The human cost of the U.S. operation to seize Venezuelan President Nicolás Maduro has taken a dramatic and inflammatory turn, with the Cuban government announcing that 32 of its nationals—soldiers and intelligence officers—were killed during the assault, transforming the raid into a potential flashpoint for a wider regional conflict.
In a terse statement that declared two days of national mourning, Cuba confirmed its citizens died providing “protection to Maduro and his wife at the request of Venezuela.” The official communiqué painted a scene of heroic last stands, stating the Cubans “fell, after fierce resistance, in direct combat against the attackers or as a result of bombings on the facilities.” The revelation exposes the depth of Havana’s military and security entanglement with Caracas, a long-standing alliance where Cuba provides personnel in exchange for vital Venezuelan oil.

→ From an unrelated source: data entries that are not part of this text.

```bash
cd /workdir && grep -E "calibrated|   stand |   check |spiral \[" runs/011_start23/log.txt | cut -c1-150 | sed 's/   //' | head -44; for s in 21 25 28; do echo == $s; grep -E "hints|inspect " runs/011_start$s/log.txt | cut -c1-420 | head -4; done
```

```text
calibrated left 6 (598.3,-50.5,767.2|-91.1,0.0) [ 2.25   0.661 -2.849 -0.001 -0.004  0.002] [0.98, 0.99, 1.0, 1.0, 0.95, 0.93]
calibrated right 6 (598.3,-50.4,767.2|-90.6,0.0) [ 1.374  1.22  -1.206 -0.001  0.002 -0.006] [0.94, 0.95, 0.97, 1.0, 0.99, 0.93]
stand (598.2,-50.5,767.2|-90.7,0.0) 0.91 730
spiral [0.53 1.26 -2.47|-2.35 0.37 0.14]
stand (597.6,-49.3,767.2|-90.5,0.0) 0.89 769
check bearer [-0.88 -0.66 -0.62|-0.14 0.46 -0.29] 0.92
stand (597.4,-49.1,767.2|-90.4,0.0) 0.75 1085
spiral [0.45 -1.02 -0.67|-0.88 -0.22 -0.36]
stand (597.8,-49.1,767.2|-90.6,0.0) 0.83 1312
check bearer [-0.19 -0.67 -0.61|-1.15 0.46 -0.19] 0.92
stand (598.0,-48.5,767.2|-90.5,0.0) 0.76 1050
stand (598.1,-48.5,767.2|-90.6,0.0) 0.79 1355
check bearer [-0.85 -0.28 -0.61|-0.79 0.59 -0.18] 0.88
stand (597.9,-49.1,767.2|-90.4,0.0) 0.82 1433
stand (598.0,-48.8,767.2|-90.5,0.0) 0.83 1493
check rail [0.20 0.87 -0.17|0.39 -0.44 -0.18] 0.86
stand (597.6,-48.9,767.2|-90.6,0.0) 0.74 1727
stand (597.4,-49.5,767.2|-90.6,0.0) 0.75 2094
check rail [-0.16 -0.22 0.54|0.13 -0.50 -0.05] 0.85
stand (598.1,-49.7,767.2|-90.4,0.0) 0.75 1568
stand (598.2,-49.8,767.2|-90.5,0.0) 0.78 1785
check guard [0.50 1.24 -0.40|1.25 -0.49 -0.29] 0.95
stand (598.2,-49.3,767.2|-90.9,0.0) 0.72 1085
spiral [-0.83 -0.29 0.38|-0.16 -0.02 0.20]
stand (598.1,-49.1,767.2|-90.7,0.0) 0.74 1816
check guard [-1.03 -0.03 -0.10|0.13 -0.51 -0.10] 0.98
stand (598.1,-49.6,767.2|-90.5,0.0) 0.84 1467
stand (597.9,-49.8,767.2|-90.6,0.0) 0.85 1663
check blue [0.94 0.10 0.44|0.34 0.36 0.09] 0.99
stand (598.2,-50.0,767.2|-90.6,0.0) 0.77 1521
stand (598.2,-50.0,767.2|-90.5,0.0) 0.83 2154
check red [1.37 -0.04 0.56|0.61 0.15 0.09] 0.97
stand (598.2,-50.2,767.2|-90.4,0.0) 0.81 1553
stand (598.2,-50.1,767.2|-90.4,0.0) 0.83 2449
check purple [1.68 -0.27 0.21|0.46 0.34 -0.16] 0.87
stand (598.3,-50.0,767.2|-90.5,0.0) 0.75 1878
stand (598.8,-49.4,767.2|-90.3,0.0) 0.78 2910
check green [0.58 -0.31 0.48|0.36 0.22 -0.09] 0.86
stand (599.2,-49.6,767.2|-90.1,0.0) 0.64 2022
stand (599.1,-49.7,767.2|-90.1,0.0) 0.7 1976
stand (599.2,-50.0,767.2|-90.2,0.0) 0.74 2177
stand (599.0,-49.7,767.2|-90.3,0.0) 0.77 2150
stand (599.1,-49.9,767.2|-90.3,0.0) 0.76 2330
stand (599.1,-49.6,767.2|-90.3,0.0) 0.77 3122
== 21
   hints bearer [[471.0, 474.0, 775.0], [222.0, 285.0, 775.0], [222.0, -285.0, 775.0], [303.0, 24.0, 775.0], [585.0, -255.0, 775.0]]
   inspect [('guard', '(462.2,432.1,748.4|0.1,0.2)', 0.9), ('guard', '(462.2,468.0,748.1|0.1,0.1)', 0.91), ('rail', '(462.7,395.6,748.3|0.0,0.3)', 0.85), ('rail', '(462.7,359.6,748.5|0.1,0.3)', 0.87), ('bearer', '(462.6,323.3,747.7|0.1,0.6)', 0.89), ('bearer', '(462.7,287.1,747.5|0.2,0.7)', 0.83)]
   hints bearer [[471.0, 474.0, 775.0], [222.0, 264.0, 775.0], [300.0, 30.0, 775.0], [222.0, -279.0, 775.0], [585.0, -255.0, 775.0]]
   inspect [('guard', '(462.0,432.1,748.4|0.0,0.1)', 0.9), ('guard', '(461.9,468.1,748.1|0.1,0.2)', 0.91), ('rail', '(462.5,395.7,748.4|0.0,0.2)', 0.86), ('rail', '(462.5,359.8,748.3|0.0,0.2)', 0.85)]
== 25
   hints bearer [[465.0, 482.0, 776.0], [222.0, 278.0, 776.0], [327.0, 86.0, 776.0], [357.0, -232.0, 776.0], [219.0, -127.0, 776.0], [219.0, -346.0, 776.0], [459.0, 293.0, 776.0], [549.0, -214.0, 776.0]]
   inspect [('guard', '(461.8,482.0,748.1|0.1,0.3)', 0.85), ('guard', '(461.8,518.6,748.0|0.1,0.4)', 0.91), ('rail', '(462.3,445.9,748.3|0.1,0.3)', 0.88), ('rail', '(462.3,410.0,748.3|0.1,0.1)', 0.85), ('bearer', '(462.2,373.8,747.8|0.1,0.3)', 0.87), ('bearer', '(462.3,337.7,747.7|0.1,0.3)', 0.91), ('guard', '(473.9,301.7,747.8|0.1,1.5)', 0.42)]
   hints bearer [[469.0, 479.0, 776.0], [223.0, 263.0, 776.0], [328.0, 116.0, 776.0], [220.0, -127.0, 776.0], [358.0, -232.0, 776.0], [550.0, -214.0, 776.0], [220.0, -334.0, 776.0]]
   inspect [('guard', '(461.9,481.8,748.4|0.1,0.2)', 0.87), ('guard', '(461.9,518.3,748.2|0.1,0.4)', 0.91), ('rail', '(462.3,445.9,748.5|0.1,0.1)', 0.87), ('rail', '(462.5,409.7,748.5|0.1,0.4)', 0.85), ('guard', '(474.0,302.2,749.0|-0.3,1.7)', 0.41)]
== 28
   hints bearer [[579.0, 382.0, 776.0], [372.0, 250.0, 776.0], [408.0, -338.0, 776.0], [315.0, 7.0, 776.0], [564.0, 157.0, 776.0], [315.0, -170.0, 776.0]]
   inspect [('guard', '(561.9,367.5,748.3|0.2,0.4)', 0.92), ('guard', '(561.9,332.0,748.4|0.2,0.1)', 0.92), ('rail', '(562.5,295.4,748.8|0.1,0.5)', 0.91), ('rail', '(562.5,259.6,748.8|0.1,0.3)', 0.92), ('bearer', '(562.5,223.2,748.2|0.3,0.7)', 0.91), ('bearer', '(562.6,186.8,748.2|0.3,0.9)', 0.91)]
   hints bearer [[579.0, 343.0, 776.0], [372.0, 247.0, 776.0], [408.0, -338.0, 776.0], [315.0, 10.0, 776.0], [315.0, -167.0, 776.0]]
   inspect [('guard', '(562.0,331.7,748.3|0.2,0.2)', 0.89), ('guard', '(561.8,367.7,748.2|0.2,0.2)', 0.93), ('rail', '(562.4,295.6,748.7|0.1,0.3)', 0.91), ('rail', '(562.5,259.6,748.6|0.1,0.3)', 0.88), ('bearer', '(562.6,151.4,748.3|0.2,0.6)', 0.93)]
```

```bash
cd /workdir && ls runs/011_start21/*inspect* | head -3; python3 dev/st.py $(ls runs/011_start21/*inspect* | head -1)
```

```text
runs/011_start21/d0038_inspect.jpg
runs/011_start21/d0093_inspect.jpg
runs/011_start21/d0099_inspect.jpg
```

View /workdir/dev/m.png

While Venezuela has not released an official casualty count, the scale of the violence suggested by the Cuban deaths is staggering. The New York Times, citing an unnamed Venezuelan official, reported that the overall death toll from the raid may be as high as 80 and is expected to rise, a figure the BBC has not independently verified. If accurate, it indicates the U.S. operation was a far bloodier confrontation than initially disclosed, involving significant combat with Cuban and Venezuelan forces guarding the presidential compound.
Trump’s Taunt: “Cuba is ready to fall”
The killing of dozens of Cuban personnel immediately raised the specter of a dangerous escalation. Yet, when asked if the U.S. would consider a similar operation against Cuba itself, President Donald Trump dismissed the need for military action with a characteristically blunt taunt. “Cuba is ready to fall,” Trump told reporters on Sunday. “I don’t think we need any action. Looks like it’s going down. It’s going down for the count.”
His Secretary of State, Marco Rubio, amplified the pressure, describing Cuba as a “disaster” run by “incompetent, senile men,” and warning officials in Havana should be “concerned.”
A Long History of Strangulation
The rhetoric continues a policy of maximum pressure that Trump has enforced since his first term. In July of last year, he reversed his predecessor’s easing of restrictions, signing a memorandum to end “economic practices that disproportionately benefit the Cuban government… at the expense of the Cuban people” and tightening the six-decade-old U.S. embargo—a policy the United Nations has repeatedly called to end.
The death of 32 Cuban fighters on Venezuelan soil is no mere footnote. It is a direct, lethal blow to a key U.S. adversary and a stark demonstration of the “collateral damage” in Trump’s muscular foreign policy. For Havana, it is a moment of profound national loss and a clear warning. For Washington, it is proof that toppling one regime meant battling another, posing a vital question: in the gamble to remove Maduro, has the U.S. just ignited a much wider and more volatile conflict?